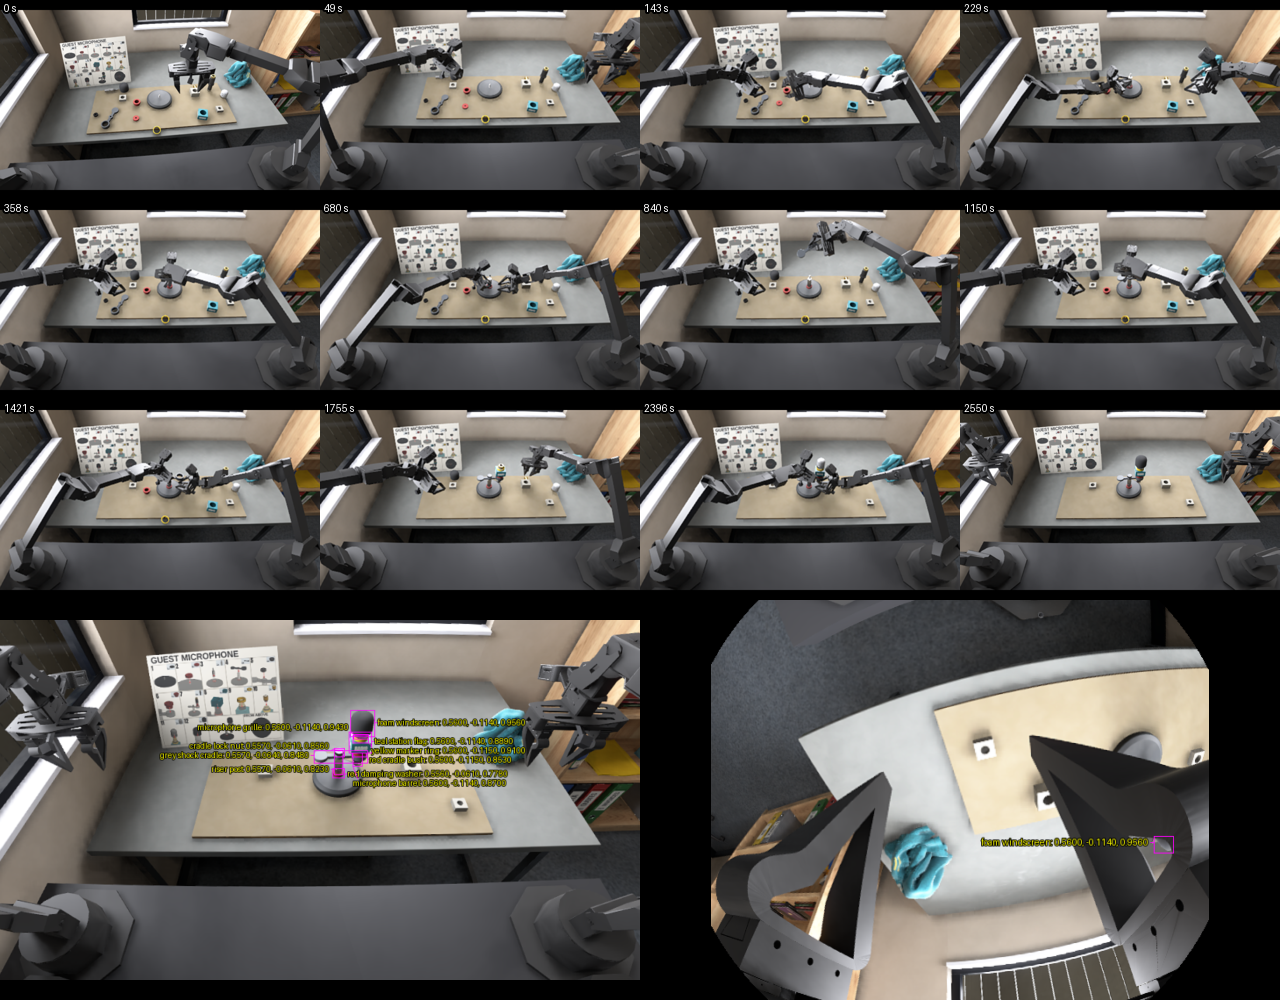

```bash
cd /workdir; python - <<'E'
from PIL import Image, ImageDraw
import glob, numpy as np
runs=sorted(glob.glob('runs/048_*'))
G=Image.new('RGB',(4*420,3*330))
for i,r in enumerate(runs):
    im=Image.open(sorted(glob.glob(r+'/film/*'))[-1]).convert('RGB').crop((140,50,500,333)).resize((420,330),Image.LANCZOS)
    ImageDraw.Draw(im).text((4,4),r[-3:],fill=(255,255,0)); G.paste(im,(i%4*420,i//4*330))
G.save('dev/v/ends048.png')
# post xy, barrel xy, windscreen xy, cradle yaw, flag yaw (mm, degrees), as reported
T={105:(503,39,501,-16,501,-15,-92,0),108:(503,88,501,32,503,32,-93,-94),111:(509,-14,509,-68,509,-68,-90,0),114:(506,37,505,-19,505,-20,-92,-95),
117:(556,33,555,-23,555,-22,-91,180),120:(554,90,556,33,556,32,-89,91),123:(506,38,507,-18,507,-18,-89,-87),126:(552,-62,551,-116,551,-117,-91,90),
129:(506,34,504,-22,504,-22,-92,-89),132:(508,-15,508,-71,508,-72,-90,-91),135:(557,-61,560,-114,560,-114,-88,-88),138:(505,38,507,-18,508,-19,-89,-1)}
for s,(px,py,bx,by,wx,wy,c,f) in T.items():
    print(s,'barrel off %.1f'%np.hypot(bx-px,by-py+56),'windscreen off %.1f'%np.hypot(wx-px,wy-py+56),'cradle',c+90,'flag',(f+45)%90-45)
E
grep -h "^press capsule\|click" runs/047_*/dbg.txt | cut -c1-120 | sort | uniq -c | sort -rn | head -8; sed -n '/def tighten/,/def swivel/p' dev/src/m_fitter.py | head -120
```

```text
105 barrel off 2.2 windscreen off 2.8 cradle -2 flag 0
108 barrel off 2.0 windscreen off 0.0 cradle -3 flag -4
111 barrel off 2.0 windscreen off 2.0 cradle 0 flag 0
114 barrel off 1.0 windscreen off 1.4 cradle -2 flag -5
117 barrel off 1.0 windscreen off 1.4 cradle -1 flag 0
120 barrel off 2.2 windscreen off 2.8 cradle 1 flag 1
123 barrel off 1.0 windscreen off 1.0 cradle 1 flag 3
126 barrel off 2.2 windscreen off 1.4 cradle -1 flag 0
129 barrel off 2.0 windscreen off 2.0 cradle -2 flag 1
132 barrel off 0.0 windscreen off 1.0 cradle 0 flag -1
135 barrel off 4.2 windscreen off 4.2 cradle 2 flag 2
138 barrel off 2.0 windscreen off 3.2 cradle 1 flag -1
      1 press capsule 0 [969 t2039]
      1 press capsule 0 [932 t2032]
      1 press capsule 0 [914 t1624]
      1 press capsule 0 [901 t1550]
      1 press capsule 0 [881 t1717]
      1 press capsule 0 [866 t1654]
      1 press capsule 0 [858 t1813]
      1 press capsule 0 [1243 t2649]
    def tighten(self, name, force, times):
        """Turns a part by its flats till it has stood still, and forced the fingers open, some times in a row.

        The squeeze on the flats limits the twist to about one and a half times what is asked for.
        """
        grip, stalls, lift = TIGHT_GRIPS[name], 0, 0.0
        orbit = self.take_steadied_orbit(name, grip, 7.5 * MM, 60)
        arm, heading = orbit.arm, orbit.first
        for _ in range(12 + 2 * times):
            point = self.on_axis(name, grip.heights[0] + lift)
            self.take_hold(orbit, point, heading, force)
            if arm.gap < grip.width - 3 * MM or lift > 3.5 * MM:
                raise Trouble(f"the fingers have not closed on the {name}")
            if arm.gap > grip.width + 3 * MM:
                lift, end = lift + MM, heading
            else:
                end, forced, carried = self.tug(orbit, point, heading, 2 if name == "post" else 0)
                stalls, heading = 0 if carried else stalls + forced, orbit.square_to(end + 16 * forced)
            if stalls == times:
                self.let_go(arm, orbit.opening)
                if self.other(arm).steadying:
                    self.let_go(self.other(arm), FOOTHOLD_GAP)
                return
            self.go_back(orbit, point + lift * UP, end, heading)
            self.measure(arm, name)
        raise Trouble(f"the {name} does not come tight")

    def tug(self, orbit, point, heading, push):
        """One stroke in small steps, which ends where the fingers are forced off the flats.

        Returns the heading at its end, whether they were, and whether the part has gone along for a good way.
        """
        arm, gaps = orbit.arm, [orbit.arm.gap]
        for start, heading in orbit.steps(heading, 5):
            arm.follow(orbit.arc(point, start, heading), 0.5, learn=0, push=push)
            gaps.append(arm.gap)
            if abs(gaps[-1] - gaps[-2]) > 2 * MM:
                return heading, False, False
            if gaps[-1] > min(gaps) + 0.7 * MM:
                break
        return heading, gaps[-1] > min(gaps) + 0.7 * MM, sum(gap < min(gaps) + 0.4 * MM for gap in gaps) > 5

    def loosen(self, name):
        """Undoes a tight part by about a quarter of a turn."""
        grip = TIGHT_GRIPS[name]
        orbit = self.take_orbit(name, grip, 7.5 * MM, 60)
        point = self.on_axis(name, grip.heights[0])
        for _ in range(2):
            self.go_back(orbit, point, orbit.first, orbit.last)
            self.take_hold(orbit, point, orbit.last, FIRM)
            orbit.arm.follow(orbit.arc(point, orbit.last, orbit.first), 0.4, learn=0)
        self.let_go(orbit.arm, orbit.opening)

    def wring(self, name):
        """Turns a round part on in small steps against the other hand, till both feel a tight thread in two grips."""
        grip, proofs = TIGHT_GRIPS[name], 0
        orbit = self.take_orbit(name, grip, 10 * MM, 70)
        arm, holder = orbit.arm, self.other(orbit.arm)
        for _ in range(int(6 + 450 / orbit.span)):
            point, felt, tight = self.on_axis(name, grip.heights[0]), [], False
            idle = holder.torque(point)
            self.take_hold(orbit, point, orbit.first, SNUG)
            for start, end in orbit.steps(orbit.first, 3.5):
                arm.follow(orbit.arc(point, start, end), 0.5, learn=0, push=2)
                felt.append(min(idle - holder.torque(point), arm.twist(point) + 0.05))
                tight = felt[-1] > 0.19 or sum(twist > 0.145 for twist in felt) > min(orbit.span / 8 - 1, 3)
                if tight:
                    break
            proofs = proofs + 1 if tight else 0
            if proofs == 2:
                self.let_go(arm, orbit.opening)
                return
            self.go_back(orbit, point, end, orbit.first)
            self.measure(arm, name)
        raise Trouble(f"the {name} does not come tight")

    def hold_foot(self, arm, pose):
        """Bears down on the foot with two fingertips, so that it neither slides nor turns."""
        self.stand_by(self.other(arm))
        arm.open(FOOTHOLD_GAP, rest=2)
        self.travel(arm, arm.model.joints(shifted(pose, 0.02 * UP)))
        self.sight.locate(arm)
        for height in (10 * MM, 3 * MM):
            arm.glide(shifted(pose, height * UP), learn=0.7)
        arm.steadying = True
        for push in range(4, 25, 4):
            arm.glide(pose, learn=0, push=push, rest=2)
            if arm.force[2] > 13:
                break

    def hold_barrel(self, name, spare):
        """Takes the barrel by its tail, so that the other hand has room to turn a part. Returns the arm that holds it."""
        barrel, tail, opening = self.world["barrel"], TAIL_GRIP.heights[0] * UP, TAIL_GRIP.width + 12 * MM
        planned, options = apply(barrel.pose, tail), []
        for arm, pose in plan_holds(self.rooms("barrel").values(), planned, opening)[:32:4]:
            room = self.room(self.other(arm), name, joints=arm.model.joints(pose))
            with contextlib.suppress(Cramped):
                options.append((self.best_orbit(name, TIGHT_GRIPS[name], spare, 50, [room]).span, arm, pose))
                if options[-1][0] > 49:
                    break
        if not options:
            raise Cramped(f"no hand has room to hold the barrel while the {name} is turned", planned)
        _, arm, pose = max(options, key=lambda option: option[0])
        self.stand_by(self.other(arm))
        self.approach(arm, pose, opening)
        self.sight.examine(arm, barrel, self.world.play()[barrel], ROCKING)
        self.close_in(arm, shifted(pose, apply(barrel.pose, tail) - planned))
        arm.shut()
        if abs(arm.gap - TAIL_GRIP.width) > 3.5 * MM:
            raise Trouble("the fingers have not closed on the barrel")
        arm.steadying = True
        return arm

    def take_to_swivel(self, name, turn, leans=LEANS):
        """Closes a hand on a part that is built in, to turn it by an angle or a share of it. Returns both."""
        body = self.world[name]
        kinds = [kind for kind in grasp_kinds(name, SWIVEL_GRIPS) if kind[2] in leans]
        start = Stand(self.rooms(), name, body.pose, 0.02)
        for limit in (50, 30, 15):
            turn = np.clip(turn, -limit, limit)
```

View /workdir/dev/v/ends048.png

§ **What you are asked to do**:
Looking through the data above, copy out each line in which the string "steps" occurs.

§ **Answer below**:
        """One stroke in small steps, which ends where the fingers are forced off the flats.
        for start, heading in orbit.steps(heading, 5):
        """Turns a round part on in small steps against the other hand, till both feel a tight thread in two grips."""
            for start, end in orbit.steps(orbit.first, 3.5):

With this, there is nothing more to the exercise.